Les élections se multiplièrent rapidement : municipales, législatives, cantonales, puis présidentielles en 1965, européennes, plébiscites, référendums vinrent allègrement occuper le bon citoyen dont l'ennui dominical trouvait là un ingénieux remède. Car une élection ne se joue pas uniquement le dimanche, elle taraude, elle préoccupe, elle pose question. Le quidam est en peine, il remue, il hésite, il compare, il dissèque, il décortique, il se passionne même parfois pour le simple fait de mettre un bout de papier dans une enveloppe, puis dans une urne en plastique. Mais l'élection a le mérite de l'illusion du choix et de l'individualisation de la décision commune : "c'est grâce à moi qu'Untel a été élu" même avec 82,5% des suffrages. A contrario, "c'est à cause de moi qu'Untel n'a pas été élu".

C'est en ce sens que l'élection constitue un passe-temps favori du dimanche. Amusement républicain plus que devoir civique, elle peut occuper quelques heures par la réflexion (qui n'est pas nécessairement obligatoire), le vote en lui-même et son cérémonial, et par le suivi des résultats qui nous permet de jouir des commentaires des plus audacieux journalistes que notre pays ait produit. Et occuper quelques heures d'un dimanche, c'est déjà ça de pris.


Morale : qu'importe l'élection pourvu qu'on ait l'ivresse.

dimanche 2 mars 2008

Courte histoire du Dimanche, volume 1

Le Dimanche, 7e jour de la semaine chrétienne, fut le jour où, initialement, Dieu le Père se reposa, après avoir travaillé ardemment les 6 premiers jours de la semaine.
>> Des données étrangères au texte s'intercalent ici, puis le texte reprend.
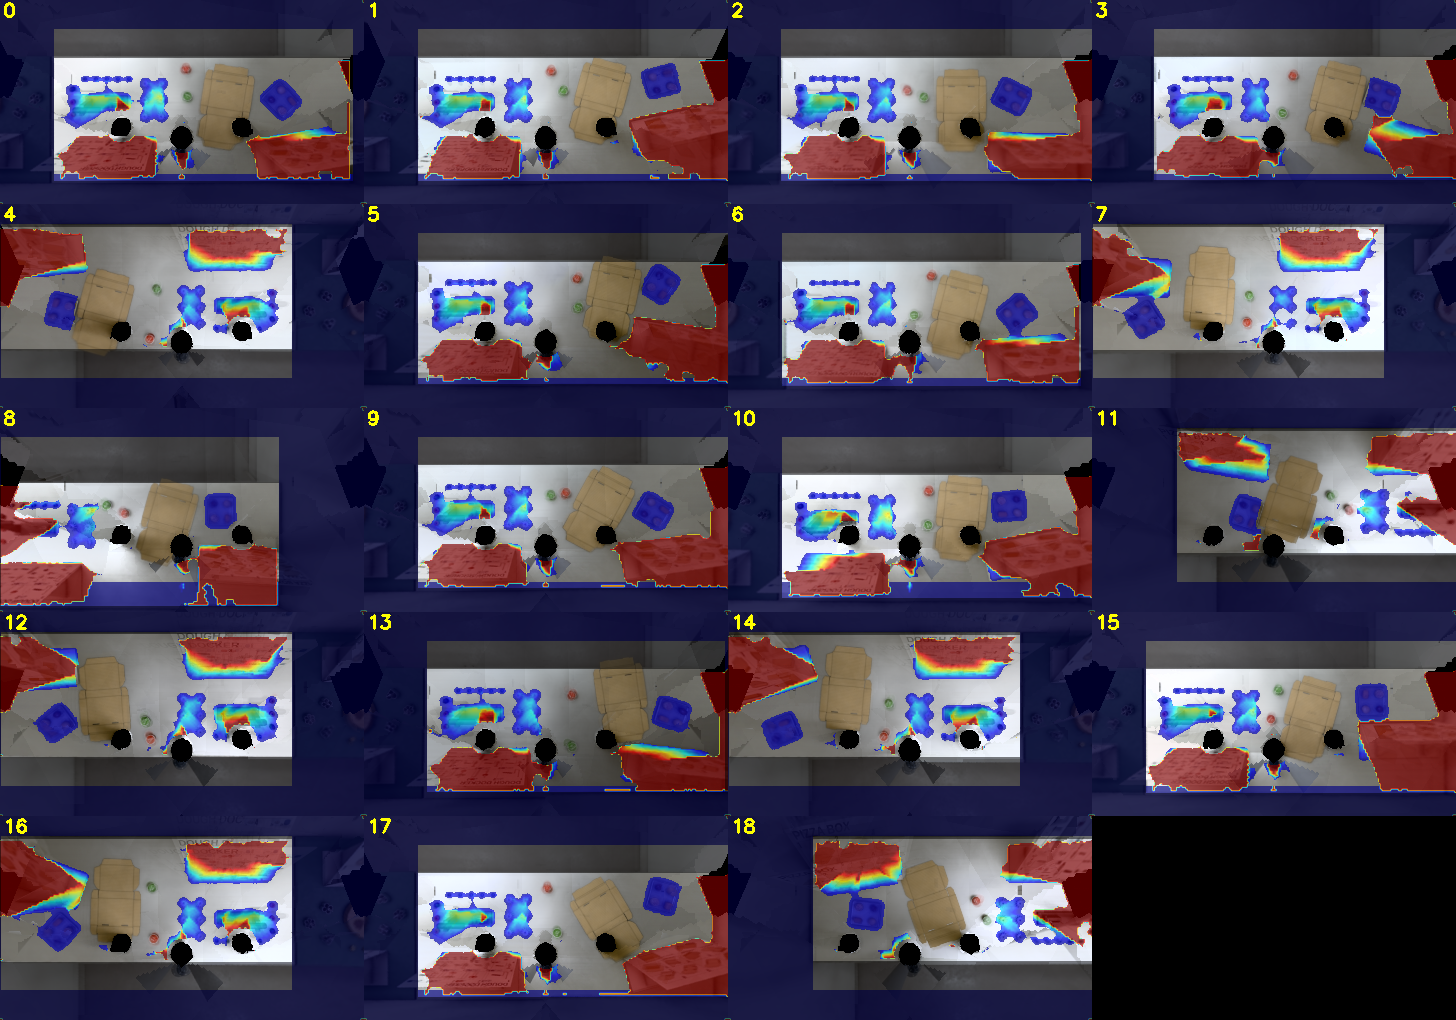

En mémoire de cet illustre événement, dont la renommée est quelque peu tombée en désuétude, les Chrétiens se réunirent et décidèrent, probablement lors d'un sombre Concile, de ne rien foutre eux-mêmes lors de cette journée. Pour autant (parce qu'il ne faut pas déconner quand même), ne rien faire le dimanche, économiquement parlant, laissait du temps pour se consacrer au Créateur. On inventa la messe, les processions, les défilés, les baptêmes, les enterrements, toutes sortes de choses qui permettaient à l'honnête chrétien de ne pas se faire chier comme un rat mort le dimanche.


Le programme était simple : on se levait vers les 6h, on déjeunait frugalement, on s'habillait pour aller écouter le curé, ce qui occupait une bonne partie de la matinée, avant de rentrer à la maison, en famille, non sans avoir préalablement fait tourner le commerce local par l'achat de moults gâteaux qu'on s'empressa d'appeler les "gâteaux du dimanche". Au passage, on remarquera que ce système permettait de différencier les boulangers-patissiers chrétiens des vils mécréants : lorsque le gâteau était frais, on pouvait sans nul doute supposer que le bougre avait travaillé le jour même, ce qui était pêché. Mieux valait donc, si l'on était bon chrétien, manger des gâteaux pas frais, quitte à en souffrir les conséquences gastriques.


Bien huilé, ce programme tint à peu près jusqu'au jour où l'on décida de chômer aussi le samedi : funeste décision, qui remit en cause la suprématie du dimanche. Le bon chrétien, soucieux de respecter la parole divine, refusa allègrement de se laisser aller à une quelconque oisiveté : il fit du samedi une journée active, multipliant les sorties, trimbalant sa marmaille et quelquefois bobonne pour les sauver de la perte, les faisant entrer dans sa Renault Nevada, tel Noé faisant entrer la ménagerie terrestre dans son Arche de bois. Exténué, le bon chrétien revenait chez lui, le samedi soir, fier de n'avoir pas cédé face aux impies qui lui avaient imposé leur désoeuvrement sabbatique.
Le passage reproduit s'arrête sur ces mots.